The pattern depends on a topology distinction that’s easy to get wrong:

The per-region routing pattern requires a super-cluster. If you have a single cluster spanning regions (“stretch cluster”), every server applies the same mappings and you can’t make payments.process mean different things in different places.1

The Pattern

Two clusters in a super-cluster, each running a regional copy of a payment-processing service. Applications publish to payments.process regardless of where they’re deployed. The local server maps that subject to the regional service’s subject before the message leaves the publisher’s server.

Region 1 cluster config:

accounts {
    PAYMENTS {
        mappings = {
            "payments.process": [
                {dest: "services.region1.payments", weight: 100%}
            ]
        }
    }
}

Region 2 cluster config:

accounts {
    PAYMENTS {
        mappings = {
            "payments.process": [
                {dest: "services.region2.payments", weight: 100%}
            ]
        }
    }
}

Each region’s payment service subscribes to its regional subject (services.region1.payments or services.region2.payments). Applications never know which one they’re hitting – they publish to payments.process and the local server rewrites the destination.

How the Mapping Resolves

The mapping is applied at the server where the publish originates, before any gateway hop. A client connected to Region 1’s cluster publishing payments.process has the subject rewritten to services.region1.payments at the local server; the message routes from there. Region 2’s mapping does not re-apply in transit – mappings are not chained across gateways.

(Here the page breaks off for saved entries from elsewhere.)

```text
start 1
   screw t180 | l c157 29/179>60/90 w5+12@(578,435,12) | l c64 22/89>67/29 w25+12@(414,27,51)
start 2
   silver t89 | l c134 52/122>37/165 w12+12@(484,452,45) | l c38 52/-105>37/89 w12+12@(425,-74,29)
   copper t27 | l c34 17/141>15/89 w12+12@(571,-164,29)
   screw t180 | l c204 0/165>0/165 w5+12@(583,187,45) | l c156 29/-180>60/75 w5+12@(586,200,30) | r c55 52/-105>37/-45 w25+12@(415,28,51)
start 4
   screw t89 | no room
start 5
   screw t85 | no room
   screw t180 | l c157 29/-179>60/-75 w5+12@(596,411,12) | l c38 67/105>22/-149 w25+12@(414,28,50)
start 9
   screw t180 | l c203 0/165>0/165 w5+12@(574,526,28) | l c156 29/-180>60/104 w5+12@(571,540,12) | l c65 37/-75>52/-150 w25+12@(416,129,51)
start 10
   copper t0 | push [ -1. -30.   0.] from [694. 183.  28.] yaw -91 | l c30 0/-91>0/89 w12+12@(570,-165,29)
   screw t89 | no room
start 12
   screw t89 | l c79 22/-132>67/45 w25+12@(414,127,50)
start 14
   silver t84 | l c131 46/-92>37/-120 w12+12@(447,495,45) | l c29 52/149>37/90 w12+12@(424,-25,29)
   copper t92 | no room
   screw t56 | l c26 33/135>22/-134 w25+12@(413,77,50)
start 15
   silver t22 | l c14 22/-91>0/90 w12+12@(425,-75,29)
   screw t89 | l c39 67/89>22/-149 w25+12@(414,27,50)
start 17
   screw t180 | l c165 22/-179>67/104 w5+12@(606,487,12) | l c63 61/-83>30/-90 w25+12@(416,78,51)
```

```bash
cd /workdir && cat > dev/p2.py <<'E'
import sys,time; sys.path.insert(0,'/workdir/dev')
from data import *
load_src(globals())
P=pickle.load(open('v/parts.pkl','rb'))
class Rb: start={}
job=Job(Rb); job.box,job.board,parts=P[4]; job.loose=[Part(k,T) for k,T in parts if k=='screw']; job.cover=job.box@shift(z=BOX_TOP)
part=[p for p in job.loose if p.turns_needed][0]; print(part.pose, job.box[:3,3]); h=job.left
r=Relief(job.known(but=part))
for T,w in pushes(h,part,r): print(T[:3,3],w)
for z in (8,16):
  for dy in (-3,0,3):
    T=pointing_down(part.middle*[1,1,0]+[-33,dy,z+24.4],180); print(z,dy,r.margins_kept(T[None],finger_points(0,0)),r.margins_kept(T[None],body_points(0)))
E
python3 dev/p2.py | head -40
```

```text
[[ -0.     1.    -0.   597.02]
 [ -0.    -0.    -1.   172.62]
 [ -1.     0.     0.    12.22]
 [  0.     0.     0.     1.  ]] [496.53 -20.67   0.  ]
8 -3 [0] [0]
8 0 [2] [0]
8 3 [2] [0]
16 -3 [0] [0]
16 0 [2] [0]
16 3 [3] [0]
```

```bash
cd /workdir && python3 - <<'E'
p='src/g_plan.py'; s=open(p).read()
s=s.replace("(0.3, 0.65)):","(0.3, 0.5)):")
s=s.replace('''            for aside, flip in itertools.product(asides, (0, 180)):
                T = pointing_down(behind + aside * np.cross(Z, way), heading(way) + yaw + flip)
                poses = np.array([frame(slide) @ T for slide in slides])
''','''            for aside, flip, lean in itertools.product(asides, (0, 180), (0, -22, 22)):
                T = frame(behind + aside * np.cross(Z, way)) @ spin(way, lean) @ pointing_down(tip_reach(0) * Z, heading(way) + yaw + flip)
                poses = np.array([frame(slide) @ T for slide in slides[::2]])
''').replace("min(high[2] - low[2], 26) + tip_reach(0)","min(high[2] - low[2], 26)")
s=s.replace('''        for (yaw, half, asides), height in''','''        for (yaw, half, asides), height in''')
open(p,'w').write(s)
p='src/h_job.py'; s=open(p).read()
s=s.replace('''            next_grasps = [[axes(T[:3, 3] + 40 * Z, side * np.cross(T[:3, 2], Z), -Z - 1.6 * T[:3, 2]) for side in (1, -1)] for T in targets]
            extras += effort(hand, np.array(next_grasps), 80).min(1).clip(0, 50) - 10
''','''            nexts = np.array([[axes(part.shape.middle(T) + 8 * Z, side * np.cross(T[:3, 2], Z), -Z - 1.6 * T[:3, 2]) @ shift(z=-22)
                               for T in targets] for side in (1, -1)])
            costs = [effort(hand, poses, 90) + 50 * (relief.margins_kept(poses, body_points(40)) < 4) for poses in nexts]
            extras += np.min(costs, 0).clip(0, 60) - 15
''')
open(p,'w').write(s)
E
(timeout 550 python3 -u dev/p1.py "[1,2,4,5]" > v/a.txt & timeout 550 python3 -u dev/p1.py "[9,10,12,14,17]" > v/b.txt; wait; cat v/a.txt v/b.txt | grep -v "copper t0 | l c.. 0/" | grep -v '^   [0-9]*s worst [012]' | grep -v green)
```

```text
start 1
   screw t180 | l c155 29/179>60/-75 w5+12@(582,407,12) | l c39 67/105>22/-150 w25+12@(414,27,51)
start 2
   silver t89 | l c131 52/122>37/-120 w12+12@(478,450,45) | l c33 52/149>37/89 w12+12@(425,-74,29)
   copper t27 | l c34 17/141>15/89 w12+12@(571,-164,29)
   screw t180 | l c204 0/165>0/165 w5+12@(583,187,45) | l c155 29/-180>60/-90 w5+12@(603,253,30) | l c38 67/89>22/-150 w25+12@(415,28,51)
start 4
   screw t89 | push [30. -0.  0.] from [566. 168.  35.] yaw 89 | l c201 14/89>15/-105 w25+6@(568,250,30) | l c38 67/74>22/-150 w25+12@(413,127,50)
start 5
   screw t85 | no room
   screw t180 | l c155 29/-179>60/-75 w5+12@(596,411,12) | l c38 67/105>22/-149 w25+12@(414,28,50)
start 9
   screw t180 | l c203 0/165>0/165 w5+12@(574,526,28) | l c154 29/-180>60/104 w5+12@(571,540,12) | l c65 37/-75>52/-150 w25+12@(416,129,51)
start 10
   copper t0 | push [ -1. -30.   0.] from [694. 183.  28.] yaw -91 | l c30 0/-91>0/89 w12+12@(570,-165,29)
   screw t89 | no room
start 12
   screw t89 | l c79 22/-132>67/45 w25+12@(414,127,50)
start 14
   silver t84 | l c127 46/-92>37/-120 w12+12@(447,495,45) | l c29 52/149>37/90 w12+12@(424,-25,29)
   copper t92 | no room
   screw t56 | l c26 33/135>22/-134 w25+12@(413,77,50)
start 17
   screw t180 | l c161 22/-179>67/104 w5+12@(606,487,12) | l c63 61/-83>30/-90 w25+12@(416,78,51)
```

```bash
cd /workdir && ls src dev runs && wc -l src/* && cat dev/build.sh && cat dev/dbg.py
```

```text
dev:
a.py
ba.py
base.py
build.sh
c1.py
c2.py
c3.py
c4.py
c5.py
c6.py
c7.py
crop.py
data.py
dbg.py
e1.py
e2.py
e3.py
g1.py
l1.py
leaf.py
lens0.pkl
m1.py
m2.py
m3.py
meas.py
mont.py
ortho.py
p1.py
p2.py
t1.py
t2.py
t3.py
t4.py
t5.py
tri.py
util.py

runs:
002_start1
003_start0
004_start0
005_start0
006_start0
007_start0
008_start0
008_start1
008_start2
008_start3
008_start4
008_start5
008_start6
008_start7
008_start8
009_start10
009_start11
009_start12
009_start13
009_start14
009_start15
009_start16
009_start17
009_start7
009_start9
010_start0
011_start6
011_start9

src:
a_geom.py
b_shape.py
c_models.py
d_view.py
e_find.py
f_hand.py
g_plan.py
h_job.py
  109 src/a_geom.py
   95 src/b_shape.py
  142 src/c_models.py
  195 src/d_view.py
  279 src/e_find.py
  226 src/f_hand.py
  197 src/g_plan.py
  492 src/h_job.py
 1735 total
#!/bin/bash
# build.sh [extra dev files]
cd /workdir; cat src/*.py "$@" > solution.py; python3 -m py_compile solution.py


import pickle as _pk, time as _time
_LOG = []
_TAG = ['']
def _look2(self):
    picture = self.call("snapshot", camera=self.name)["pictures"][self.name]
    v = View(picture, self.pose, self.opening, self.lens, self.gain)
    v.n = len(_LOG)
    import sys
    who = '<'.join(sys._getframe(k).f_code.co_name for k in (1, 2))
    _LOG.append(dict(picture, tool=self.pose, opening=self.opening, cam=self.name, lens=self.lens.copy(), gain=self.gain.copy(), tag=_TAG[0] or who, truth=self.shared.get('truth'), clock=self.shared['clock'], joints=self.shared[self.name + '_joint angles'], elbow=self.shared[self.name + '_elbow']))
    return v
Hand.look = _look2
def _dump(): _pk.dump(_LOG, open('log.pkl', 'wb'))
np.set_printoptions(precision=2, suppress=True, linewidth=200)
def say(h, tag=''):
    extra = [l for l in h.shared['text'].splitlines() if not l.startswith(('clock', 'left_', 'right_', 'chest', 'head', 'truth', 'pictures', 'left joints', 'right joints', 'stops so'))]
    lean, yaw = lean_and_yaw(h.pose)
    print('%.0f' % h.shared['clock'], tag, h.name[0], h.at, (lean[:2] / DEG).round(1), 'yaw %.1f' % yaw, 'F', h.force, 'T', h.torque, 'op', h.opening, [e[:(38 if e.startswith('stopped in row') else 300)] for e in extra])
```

This is what makes per-cluster mappings work: the application publishes a generic subject, and each cluster independently decides what that subject means for its locally-connected clients.

Failover

For active/standby routing across regions, change the mapping destination and reload. Suppose Region 1 is the active payment processor and Region 2 is on standby. Region 1’s apps already map locally as above. To fail Region 1’s traffic over to Region 2, edit Region 1’s config so that payments.process maps to a subject that crosses the gateway:

accounts {
    PAYMENTS {
        mappings = {
            "payments.process": [
                {dest: "services.region2.payments", weight: 100%}
            ]
        }
    }
}

Then reload:

# If pid_file is set in server.conf:
nats-server --signal reload

# Otherwise, supply the PID explicitly:
nats-server --signal reload=<pid>
# or: kill -HUP $(pgrep -x nats-server)

No application restarts. No client reconnections. The next request published in Region 1 routes across the gateway to Region 2’s service. Failing back is the same operation in reverse.

There is a short cutover window: requests already in flight when the reload signal is processed may be delivered to the old destination. For low-volume workloads this is negligible; for high-throughput services, expect a brief overlap and design retries accordingly.

The Simpler Alternative

Before reaching for subject mappings, consider whether a plain service-import pattern is enough. NATS service imports allow the same subject to be imported from different source accounts – a single account can import services.region1.payments from one source account and services.region2.payments from another, and the caller picks which one to invoke.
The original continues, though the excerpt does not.